The Copper enjoyed his haunch, so much so that he followed it up with a double helping of gravel. Already, new scale was beginning to bud up under the worst patches of the white-rot stuff, and the diseased scale was beginning to drop off in twos and threes. The blighters didn’t even bother to collect scale with white-rot to trade, though he’d been told they ground up the healthy bits and put it into weapons and tools to strengthen the metals.
But that was for the future to reveal. After the yilak feast, DharSii ordered up more wine and drew the Copper aside.
“I’ve given it some thought and I think I have a solution that will allow you to fly.” He said no more until his blighters could be called, and they went to work.
“Solution” wasn’t the word the Copper would have chosen; it was more of a second-least-worst outcome, the worst being not able to fly at all. DharSii put in a locking mechanism so his wing could be either open or shut, and taught the Copper how to alter the configuration by means of a heavy pin and a pair of metal bands with hooks.
When the wing was locked open, he could fly, but the joint didn’t work, and it was fatiguing to make the adjustments with this wing that the natural joint, and Rayg’s flexible arrangement, allowed. But it did stay open and support his weight in the air. When closed, the wing didn’t settle quite right against his side.

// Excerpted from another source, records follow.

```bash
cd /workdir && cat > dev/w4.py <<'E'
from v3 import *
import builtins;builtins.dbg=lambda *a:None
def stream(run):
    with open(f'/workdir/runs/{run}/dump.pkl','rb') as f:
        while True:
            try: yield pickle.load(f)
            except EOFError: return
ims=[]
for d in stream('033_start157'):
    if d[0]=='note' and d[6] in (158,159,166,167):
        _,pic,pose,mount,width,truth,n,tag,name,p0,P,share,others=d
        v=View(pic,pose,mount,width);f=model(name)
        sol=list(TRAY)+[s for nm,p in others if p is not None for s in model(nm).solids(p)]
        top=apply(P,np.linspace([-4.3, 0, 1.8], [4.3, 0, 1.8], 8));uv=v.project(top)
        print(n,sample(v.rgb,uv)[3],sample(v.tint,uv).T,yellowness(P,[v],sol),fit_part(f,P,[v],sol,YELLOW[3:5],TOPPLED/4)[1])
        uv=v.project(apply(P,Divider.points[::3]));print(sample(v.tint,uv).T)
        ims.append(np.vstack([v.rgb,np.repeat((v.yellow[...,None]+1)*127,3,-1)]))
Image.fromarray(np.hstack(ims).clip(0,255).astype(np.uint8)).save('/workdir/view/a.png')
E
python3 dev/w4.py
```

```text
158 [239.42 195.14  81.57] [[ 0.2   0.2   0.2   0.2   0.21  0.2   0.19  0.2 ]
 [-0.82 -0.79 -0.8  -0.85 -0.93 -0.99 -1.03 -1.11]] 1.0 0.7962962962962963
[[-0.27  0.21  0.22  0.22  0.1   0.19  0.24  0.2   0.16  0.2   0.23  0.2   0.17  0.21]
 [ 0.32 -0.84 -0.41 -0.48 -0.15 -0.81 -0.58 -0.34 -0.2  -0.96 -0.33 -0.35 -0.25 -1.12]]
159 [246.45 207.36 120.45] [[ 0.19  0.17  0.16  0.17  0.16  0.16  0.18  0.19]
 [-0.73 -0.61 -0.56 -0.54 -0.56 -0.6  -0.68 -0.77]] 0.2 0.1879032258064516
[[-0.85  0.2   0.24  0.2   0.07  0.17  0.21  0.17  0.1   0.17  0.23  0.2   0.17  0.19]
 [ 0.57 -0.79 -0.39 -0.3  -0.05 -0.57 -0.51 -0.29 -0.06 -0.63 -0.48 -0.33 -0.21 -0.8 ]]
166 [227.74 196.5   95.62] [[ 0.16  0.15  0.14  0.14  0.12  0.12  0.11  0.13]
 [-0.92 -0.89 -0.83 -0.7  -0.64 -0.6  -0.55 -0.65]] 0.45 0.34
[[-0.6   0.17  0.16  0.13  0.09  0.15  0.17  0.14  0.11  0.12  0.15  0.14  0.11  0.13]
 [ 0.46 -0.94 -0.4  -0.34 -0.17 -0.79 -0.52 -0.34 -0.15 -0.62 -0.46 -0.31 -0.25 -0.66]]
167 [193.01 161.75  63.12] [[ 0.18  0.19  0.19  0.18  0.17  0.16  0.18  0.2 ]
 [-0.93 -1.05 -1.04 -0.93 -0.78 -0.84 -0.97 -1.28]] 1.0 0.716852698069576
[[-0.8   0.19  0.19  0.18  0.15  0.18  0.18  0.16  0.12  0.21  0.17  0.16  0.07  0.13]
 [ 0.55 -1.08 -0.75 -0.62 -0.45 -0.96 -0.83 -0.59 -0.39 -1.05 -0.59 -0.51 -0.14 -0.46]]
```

It looked like he was trying to shade his limbs on that side with his wing or keep a wound exposed to air, but it was not particularily fatiguing to do so. The Copper did discover, though, that his shoulder was unusually sore after the test flight. He was terribly out of condition, and asking his muscles to fly in a different manner than they’d done his whole life.
But the feel of air under his belly and his neck and tail making the hundreds of adjustments of muscle and scale they did while in the air on his brief flight made him feel that the soreness had been purchased in a fair transaction.